Слуга закрыл дверь и произнес:
– Я говорил с Лир.
Тон, которым он произнес это, и выражение его лица готовы были подтвердить мои худшие ожидания. Меня охватил тревожный озноб. Точно где-то передо мной или во мне самом разверзлась яма. Я ощутил страшную пустоту. Собравшись с силами, я произнес страшные слова:
– Она мертва?
– Нет, – покачал головой Урт. – Она жива.
– Ранена? – спросил я в своей безнадежной уверенности. – Очень тяжело? Смертельно?
Урт сделал несколько шагов в глубь комнаты и остановился передо мной. Уже по самой фигуре его я мог сказать, что новости он принес мне нехорошие. В глазах слуги я, как ни старался, не мог прочитать ничего, кроме сочувствия. Он снова отрицательно покачал головой.

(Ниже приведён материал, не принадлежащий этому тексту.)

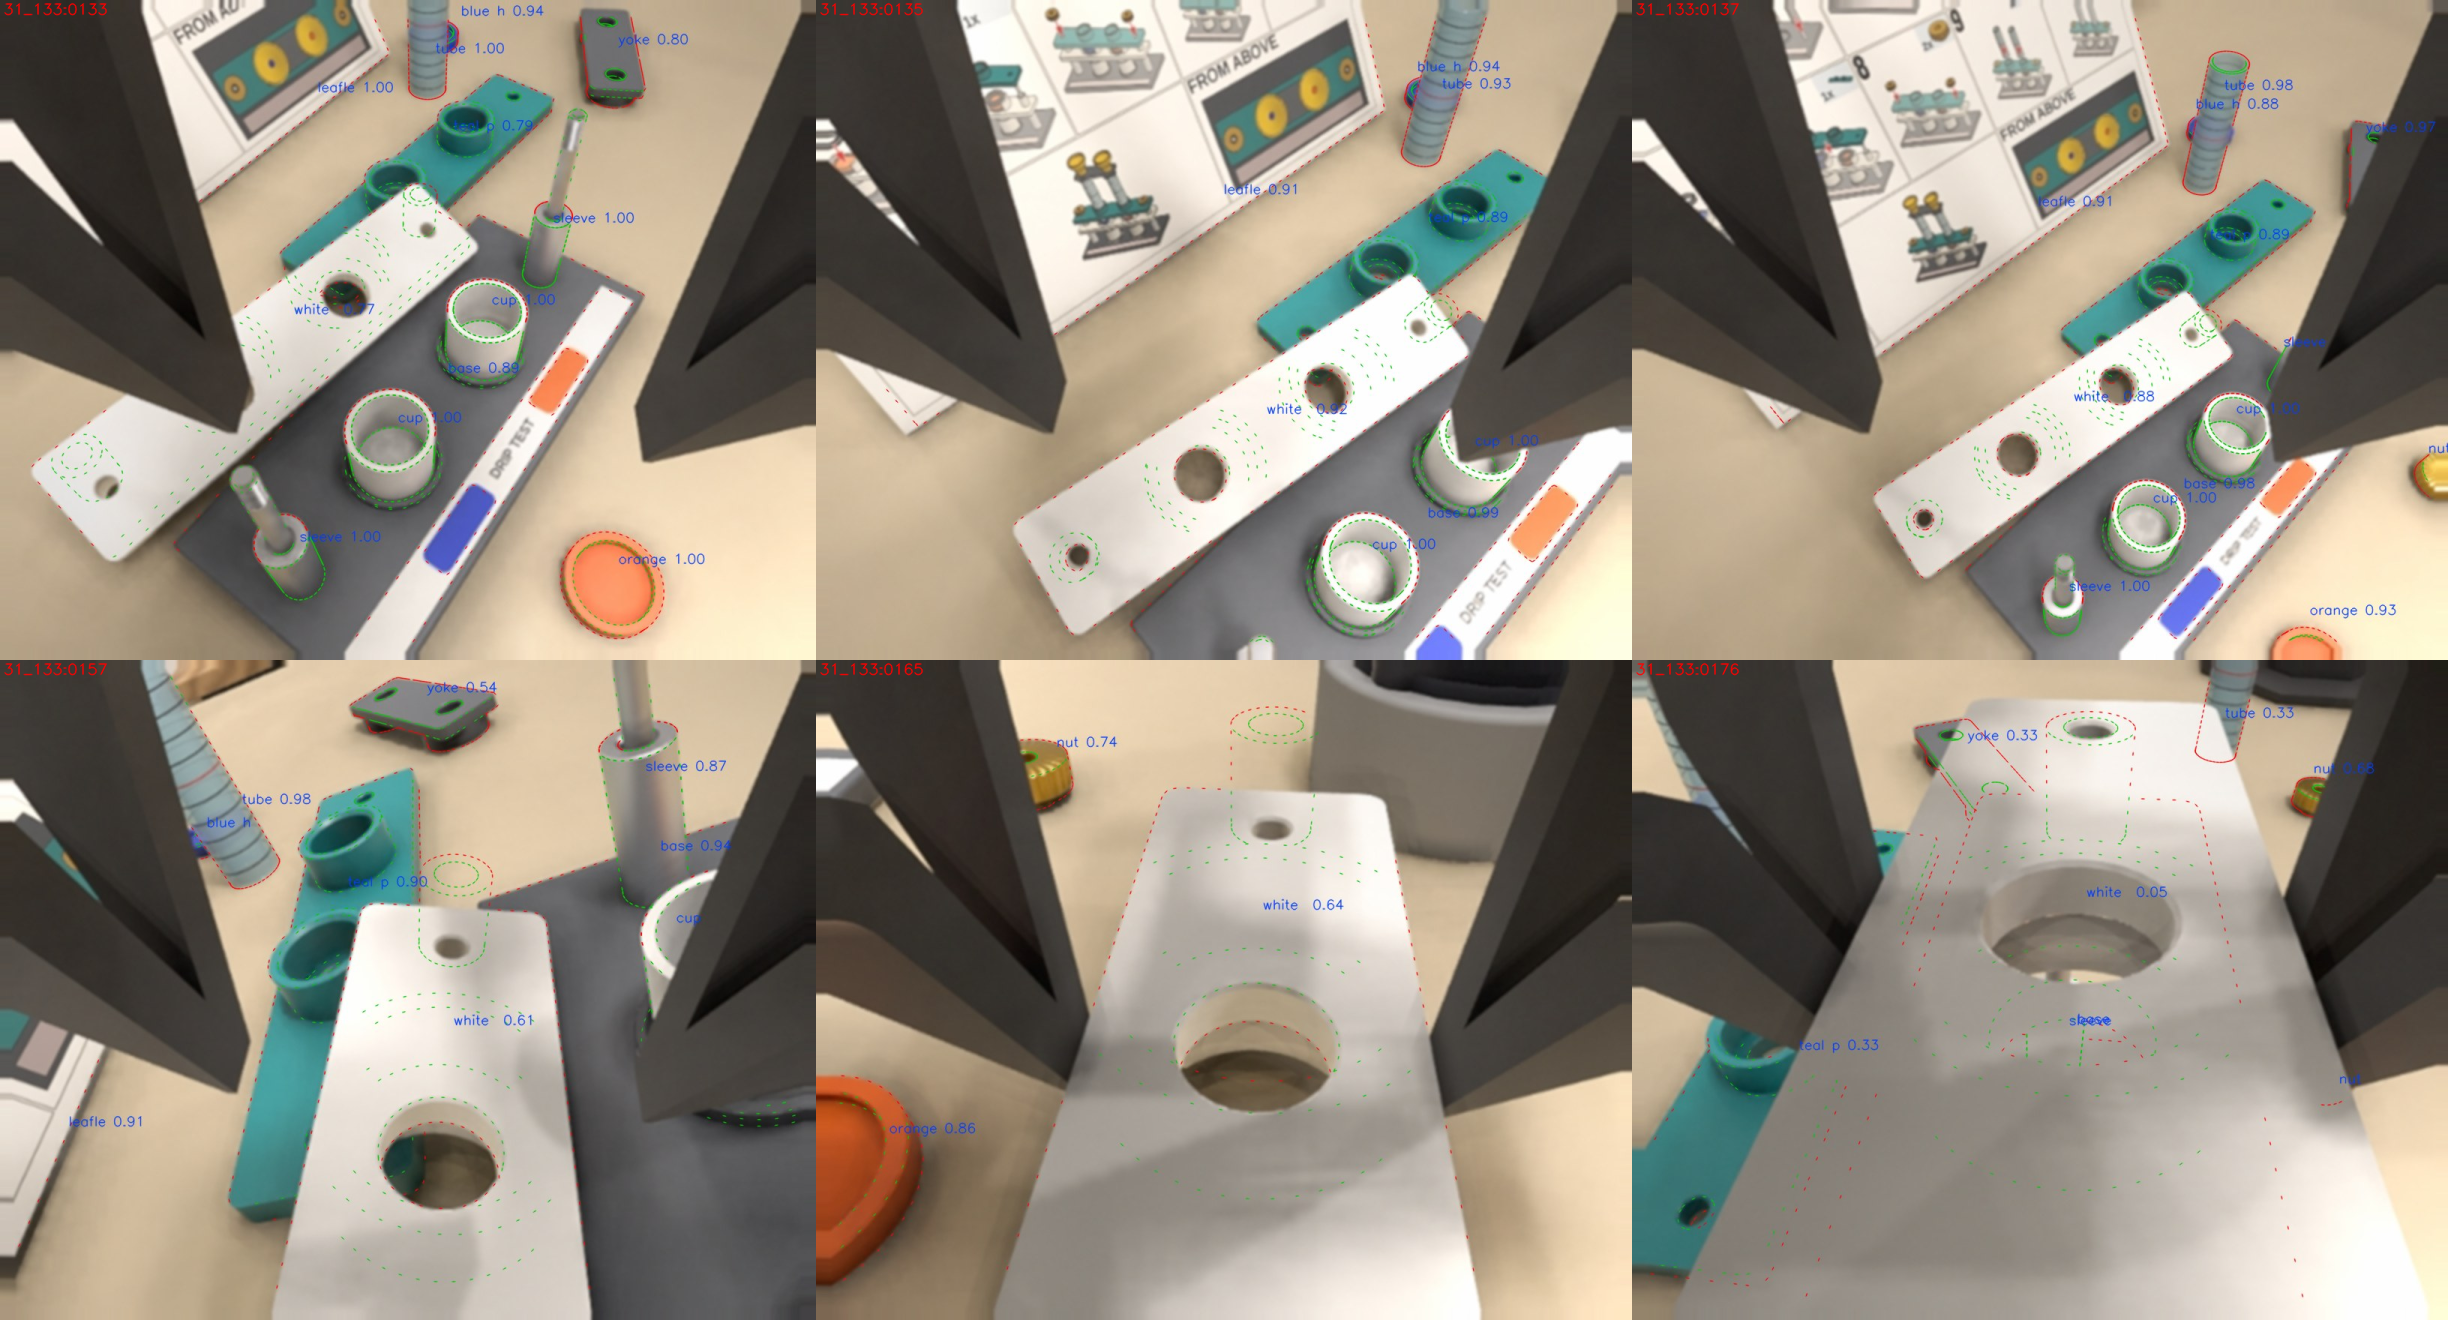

– Она не пострадала, – сказал Урт. – Даже не ранена.
Во мне вспыхнула искорка надежды.
– Что же тогда?
– Уехала, – сказал Урт.
– Уехала? – переспросил я и беспомощно затряс головой. – Что ты хочешь этим сказать? Как уехала? Куда?
Он подошел ко мне вплотную, и я подумал, что сейчас он снова положит мне на плечо свою руку, стараясь утешить меня. Но вместо этого он только всплеснул руками.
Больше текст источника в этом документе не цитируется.